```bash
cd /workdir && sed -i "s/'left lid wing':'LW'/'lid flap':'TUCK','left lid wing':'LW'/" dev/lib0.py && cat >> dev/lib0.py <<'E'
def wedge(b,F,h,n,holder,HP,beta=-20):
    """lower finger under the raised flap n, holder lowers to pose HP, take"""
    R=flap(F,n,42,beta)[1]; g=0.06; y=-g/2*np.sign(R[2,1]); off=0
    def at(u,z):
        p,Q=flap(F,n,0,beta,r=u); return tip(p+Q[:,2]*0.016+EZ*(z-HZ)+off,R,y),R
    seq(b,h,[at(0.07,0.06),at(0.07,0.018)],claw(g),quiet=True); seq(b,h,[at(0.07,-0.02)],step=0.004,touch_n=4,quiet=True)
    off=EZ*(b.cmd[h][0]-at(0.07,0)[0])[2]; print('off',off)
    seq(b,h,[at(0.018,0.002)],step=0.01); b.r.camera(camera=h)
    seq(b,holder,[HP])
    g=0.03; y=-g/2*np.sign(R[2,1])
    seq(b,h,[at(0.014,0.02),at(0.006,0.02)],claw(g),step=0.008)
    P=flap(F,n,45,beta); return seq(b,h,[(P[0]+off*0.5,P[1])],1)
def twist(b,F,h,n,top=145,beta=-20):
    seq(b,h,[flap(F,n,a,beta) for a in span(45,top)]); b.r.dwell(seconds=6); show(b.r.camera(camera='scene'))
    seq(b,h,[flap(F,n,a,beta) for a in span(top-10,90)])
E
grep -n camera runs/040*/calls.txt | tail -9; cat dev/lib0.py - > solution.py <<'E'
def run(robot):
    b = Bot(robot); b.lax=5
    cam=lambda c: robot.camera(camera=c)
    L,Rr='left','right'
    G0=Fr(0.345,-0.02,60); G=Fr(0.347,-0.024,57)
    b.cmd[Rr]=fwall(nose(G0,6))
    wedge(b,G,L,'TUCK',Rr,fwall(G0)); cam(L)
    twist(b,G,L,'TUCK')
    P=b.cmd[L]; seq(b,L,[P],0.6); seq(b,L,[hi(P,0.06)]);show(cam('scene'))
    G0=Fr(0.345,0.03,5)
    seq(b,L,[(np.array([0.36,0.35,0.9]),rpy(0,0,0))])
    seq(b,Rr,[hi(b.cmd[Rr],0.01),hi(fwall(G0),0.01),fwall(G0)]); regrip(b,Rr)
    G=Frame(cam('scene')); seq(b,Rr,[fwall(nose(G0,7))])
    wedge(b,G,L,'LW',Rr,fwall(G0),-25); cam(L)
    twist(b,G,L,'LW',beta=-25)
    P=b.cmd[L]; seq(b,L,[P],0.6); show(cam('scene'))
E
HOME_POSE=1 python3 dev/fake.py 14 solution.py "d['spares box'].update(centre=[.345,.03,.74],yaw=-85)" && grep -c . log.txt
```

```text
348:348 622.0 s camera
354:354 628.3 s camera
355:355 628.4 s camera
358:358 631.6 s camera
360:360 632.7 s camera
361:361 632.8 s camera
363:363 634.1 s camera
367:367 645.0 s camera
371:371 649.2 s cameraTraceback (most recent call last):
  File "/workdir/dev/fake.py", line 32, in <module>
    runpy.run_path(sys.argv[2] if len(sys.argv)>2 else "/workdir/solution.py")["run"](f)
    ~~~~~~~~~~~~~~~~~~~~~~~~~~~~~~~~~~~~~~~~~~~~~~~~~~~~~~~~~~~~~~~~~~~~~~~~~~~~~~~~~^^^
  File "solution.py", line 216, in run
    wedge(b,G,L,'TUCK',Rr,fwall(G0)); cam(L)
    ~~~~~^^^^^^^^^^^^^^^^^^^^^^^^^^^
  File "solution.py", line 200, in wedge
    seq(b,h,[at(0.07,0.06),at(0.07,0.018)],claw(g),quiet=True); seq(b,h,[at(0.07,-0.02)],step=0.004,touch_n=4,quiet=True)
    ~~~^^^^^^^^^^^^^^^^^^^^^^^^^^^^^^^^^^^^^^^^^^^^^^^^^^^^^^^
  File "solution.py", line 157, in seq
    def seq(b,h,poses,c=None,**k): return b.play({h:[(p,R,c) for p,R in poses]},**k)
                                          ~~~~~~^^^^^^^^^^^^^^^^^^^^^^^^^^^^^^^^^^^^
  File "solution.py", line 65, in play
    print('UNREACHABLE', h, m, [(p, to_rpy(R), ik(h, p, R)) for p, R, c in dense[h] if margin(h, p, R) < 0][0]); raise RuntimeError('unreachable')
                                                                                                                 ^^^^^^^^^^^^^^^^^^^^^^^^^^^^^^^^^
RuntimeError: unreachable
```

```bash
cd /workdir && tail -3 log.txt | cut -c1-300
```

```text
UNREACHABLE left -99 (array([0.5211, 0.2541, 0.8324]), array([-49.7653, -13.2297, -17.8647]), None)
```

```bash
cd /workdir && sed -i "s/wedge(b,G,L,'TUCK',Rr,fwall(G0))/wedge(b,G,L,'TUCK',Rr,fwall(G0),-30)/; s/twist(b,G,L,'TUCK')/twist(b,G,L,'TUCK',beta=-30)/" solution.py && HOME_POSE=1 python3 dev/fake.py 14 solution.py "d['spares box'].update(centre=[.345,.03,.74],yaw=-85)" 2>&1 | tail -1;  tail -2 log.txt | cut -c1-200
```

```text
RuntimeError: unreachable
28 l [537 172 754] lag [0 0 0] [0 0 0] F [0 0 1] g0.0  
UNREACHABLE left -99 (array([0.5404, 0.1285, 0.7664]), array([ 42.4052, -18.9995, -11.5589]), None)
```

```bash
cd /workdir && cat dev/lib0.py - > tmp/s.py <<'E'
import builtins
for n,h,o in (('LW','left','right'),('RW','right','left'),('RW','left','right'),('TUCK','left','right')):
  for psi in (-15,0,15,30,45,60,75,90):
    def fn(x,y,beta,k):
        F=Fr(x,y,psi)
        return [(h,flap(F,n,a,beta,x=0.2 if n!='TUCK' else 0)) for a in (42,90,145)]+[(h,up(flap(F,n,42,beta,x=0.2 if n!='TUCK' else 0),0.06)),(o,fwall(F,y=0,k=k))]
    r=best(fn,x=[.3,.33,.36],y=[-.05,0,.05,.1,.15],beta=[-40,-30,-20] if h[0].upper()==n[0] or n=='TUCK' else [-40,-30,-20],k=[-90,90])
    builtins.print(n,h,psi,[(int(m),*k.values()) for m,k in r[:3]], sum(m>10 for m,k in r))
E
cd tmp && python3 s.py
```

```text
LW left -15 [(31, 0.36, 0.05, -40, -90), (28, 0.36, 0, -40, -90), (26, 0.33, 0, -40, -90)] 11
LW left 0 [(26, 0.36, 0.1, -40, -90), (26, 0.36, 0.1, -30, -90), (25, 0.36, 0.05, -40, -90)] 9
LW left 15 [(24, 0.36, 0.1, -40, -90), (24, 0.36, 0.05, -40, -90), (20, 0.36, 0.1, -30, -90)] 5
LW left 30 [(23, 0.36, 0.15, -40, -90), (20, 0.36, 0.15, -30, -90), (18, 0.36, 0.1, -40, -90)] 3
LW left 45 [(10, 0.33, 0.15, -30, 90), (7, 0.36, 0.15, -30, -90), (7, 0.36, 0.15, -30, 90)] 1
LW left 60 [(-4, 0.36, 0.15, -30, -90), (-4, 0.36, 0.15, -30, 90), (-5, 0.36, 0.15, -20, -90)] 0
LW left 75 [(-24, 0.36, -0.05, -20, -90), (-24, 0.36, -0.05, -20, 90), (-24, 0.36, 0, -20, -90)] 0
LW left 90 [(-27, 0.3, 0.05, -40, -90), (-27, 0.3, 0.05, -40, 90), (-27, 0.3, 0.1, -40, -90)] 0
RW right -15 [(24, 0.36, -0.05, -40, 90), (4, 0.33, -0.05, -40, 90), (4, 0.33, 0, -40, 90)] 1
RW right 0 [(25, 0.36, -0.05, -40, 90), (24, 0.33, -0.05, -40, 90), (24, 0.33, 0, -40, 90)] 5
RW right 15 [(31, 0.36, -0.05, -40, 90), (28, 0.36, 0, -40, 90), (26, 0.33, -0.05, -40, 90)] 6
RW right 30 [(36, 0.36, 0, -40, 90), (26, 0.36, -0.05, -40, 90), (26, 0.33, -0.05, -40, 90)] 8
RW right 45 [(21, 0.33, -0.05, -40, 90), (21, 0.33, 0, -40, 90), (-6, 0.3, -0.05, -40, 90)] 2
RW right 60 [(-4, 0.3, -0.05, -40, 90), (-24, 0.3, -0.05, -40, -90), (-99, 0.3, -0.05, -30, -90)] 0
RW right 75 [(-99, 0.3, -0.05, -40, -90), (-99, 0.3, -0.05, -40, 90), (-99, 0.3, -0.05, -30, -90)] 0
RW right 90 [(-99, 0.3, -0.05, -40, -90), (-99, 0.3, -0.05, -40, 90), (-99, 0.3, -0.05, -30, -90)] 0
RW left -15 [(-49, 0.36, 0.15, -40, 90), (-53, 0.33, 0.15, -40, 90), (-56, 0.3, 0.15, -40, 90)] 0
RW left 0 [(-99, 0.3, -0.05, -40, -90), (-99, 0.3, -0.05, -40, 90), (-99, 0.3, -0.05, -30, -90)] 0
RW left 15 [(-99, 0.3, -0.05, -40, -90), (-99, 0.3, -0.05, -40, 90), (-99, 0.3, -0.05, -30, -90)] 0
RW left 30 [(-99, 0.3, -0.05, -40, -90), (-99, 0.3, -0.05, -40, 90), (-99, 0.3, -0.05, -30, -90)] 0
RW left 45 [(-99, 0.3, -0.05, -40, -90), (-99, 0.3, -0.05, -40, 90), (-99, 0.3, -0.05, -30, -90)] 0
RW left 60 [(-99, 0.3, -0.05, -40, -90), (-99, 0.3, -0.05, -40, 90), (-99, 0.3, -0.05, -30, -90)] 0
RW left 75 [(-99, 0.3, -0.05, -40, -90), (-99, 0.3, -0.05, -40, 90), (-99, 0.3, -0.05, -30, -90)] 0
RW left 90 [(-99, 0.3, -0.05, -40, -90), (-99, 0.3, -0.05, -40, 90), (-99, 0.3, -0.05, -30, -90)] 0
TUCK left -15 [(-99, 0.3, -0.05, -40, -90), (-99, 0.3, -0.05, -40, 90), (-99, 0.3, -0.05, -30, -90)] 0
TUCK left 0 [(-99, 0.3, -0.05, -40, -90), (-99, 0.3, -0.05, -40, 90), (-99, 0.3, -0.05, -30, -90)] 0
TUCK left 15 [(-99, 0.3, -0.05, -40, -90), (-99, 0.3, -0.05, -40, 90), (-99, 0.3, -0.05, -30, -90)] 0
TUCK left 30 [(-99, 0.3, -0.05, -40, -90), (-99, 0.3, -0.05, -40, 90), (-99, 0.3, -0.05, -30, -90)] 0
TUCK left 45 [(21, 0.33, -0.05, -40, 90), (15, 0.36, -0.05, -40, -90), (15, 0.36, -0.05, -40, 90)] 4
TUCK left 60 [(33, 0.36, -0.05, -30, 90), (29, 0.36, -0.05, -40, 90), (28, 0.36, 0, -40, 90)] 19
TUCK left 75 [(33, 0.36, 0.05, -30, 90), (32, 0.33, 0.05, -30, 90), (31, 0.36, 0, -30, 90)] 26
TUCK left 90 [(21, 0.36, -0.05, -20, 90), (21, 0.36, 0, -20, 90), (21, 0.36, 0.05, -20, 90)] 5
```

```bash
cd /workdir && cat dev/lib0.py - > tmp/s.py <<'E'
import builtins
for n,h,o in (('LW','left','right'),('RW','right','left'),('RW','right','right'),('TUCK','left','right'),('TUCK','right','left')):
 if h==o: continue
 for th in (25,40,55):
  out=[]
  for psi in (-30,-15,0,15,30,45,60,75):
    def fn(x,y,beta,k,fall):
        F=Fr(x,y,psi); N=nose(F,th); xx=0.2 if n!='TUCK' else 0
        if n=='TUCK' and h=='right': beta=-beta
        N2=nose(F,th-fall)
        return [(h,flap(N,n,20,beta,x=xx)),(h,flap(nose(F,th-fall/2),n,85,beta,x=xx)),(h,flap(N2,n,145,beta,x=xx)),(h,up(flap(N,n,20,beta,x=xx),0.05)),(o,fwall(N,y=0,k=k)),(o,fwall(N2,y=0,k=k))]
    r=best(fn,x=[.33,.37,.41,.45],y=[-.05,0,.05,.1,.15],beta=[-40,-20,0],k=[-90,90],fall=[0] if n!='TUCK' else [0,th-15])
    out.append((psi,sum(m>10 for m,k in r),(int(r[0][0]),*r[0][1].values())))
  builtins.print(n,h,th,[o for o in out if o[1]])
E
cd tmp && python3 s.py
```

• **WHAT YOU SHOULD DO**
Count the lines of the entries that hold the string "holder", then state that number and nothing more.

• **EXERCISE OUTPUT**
3